A new study predicts that when e-cigarettes are available as alternative to cigarettes, by 2050 the 32% of smokers in the UK that otherwise would have continued smoking would have completely switched to e-cigarettes.

Image/lindseyfox
Image/lindseyfox

‘Our results show an overall beneficial effect of e-cigarettes on a population, reducing smoking prevalence and smoking-related deaths,’ says Dr James Murphy, Head of Reduced Risk Substantiation at British American Tobacco.

The results are published today in Regulatory Toxicology and Pharmacology.

These results support the results of a study in 2016 by the Cochrane Review, which concluded that e-cigarettes can help people stop smoking.

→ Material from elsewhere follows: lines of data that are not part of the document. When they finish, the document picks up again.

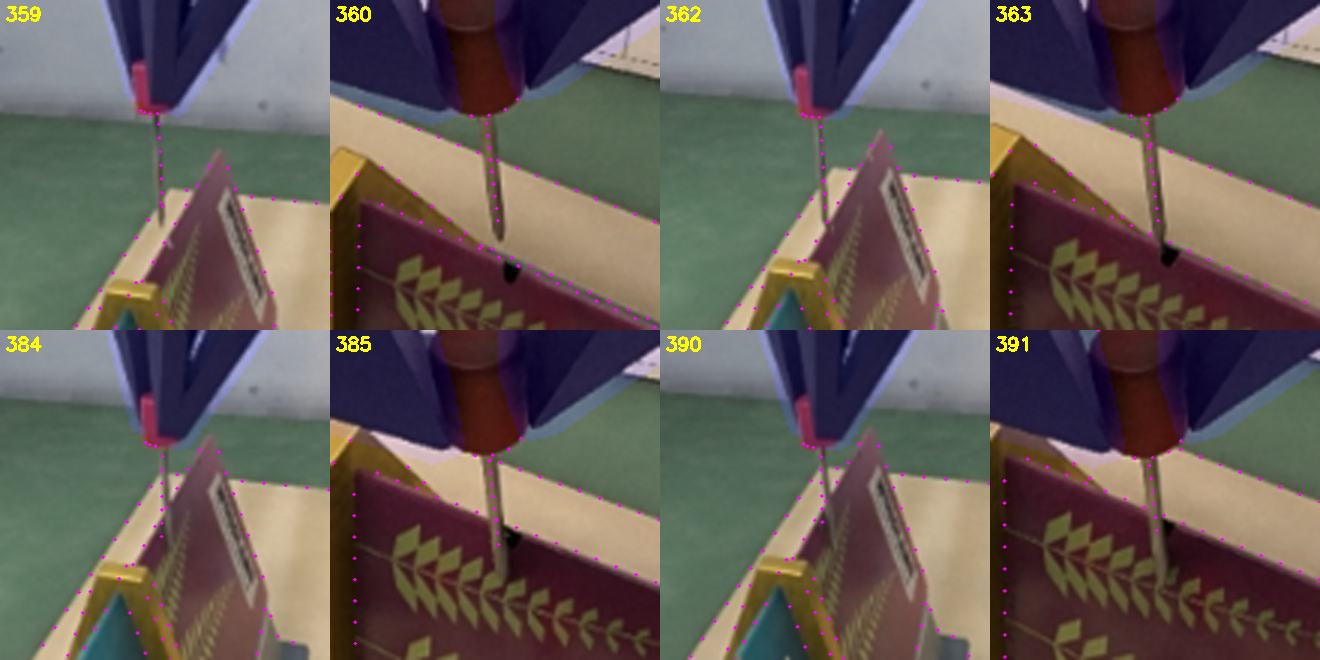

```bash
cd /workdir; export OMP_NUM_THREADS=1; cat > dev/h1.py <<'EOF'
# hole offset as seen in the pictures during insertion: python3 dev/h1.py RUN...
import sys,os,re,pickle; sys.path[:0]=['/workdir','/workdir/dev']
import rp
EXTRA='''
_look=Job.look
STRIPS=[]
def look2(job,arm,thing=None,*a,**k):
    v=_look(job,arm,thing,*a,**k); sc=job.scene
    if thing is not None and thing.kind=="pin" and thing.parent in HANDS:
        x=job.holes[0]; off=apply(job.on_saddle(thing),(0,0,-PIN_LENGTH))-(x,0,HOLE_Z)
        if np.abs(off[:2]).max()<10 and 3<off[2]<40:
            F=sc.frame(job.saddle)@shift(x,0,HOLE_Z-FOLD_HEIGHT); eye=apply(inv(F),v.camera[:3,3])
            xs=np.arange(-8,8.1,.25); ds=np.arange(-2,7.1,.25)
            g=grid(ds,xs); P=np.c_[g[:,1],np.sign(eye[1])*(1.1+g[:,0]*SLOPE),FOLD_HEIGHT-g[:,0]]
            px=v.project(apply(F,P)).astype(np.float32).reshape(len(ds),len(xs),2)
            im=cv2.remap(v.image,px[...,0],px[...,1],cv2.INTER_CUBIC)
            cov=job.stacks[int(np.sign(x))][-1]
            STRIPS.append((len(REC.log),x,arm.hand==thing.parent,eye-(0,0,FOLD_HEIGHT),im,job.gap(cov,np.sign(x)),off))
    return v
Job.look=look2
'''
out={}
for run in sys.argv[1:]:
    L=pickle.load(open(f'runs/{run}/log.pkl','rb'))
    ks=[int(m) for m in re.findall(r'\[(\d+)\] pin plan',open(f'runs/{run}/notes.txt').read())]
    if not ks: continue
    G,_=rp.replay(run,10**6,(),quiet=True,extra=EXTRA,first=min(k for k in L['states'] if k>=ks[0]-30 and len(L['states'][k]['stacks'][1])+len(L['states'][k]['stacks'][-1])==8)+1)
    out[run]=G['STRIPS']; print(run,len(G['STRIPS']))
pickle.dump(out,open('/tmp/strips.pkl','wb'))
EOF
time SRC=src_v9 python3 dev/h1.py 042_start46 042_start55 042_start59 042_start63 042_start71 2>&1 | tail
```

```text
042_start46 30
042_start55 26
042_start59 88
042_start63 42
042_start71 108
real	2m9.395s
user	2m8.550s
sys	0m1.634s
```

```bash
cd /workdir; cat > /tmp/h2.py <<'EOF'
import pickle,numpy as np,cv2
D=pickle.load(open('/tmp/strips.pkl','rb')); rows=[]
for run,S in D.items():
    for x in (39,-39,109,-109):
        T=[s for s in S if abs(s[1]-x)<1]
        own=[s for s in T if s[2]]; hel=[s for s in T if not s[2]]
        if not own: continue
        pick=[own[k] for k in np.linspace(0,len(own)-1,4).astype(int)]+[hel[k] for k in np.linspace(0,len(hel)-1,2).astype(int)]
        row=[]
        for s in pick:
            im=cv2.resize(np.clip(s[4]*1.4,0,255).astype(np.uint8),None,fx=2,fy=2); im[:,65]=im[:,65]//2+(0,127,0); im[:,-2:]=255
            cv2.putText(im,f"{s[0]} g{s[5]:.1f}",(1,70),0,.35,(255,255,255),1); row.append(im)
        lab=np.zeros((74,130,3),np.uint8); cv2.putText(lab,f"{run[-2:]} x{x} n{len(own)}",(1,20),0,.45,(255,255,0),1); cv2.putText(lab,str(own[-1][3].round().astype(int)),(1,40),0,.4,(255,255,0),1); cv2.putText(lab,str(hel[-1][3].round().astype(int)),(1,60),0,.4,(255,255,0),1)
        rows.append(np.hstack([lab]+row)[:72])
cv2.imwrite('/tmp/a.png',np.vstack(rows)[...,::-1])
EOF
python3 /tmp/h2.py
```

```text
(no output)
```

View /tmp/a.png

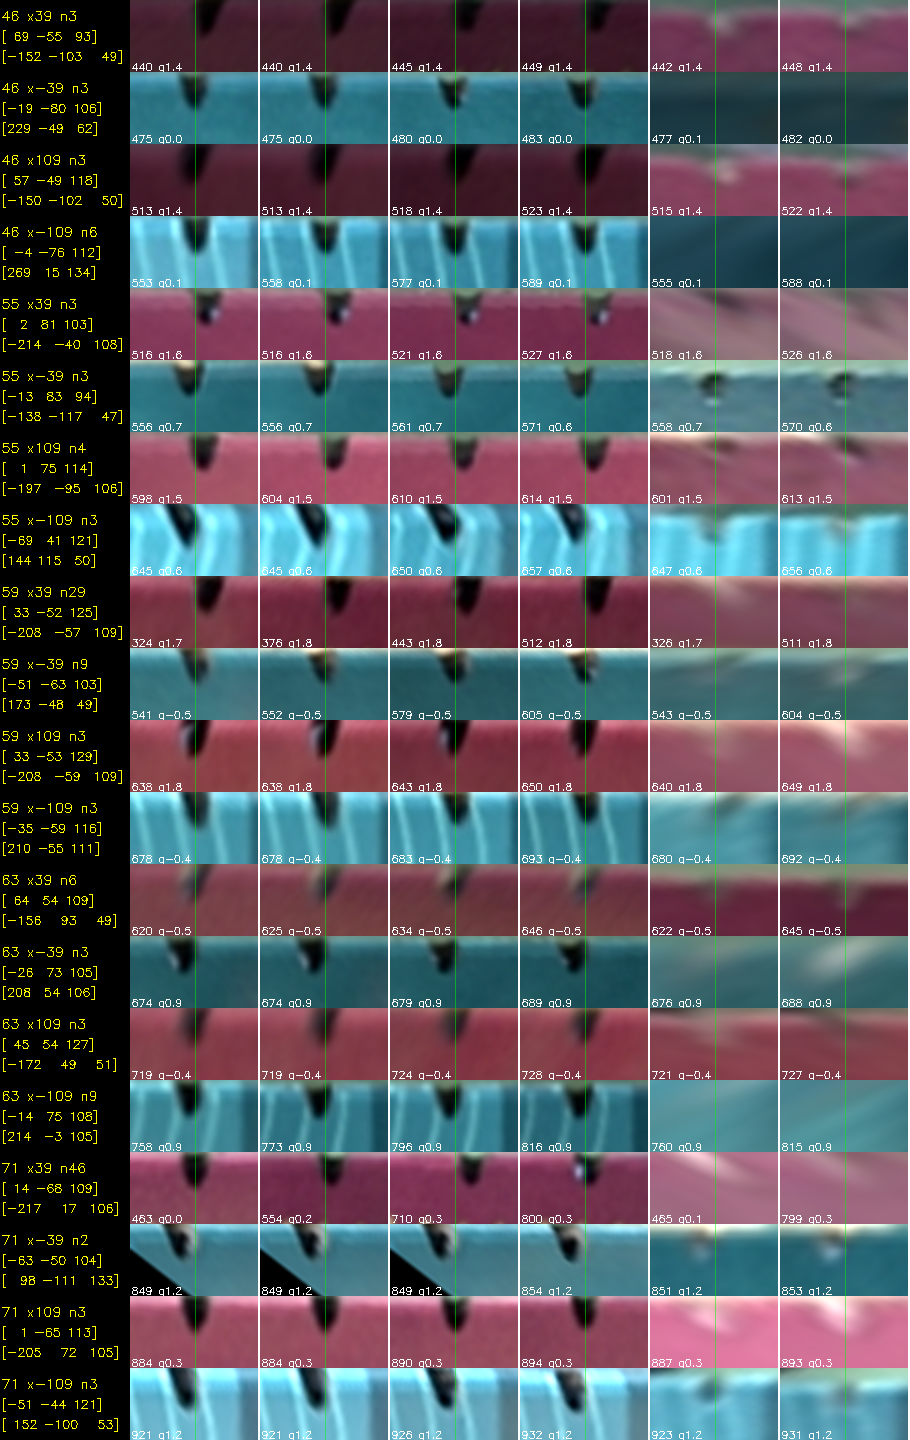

Scientists at BAT have developed a predictive model looking at a number of possible scenarios over a 50-year period between 2000 and 2050: There is a baseline scenario in which e-cigarettes are not on the market and a counterfactual scenario, a predicted situation, based on the current trends in which both cigarettes and e-cigarettes are available to consumers.

‘This modelling approach is an informative way of assessing population health effects when epidemiological data are not available,’ says Murphy.

This model takes account of the way consumers use products and utilises the past to predict what might happen in the future. In 2000, smoking prevalence was 27%, and by 2010 it was 20.3%. This model predicts that when e-cigarettes are not available, this would fall to 12.4% of the overall population. This number falls to 9.7% (including dual users) when e-cigarettes are available. And the proportion of all deaths due to smoking-related diseases falls from 8.4% and 8.1%, respectively.

‘Our model shows that when e-cigarettes are available, the effect of ‘normalisation’, through for example, the visibility and familiarisation of e-cigarettes versus the ‘de-normalisation’ of cigarettes, means that fewer people start smoking and there is a higher rate of successful quit attempts–smokers quit earlier and, although many still relapse, there are significantly more former smokers,’ explains Murphy.

Our model takes into account all types of consumers, including current smokers, non-smokers, former smokers, e-cigarette users, and dual users. Behaviours, like starting, switching, becoming a dual user, and quitting are represented through a feedback system, as is the potential effect of smoking normalisation on starting and cessation rates. Factors such as consumer age, gender, and aging are factored in, while time since quitting or relapsing is also considered.

Population benefits were seen even though the model is considered conservative: For instance, it ascribes no lowering of risk to consumers using both cigarettes and e-cigarettes, even though dual users are likely to smoke fewer tobacco cigarettes than they otherwise would; and it assumes that any potential health benefit from quitting cigarettes was lost on relapsing.

Future models may also study the use of additional products, such as tobacco-heating products and snus; characterise the UK population by ethnicity, social economic status, and education level; and factor in affordability, smoking bans, health campaigns/risk perception or packaging regulations, say the researchers.

Many in the public health community believe e-cigarettes offer great potential for reducing the public health impact of smoking. Public Health England, an executive body of the UK Department of Health, recently published a report saying that the current expert estimate is that using e-cigarettes is around 95% safer than smoking cigarettes. The Royal College of Physicians have said that the public can be reassured that e-cigarettes are much safer than smoking and that they should be widely promoted as an alternative to cigarettes.

In 2012 draft guidance for companies wishing to introduce a new novel tobacco product to the US market place, the Food and Drug Administration encouraged the development and use of predictive modelling for assessing the effect of this product introduction.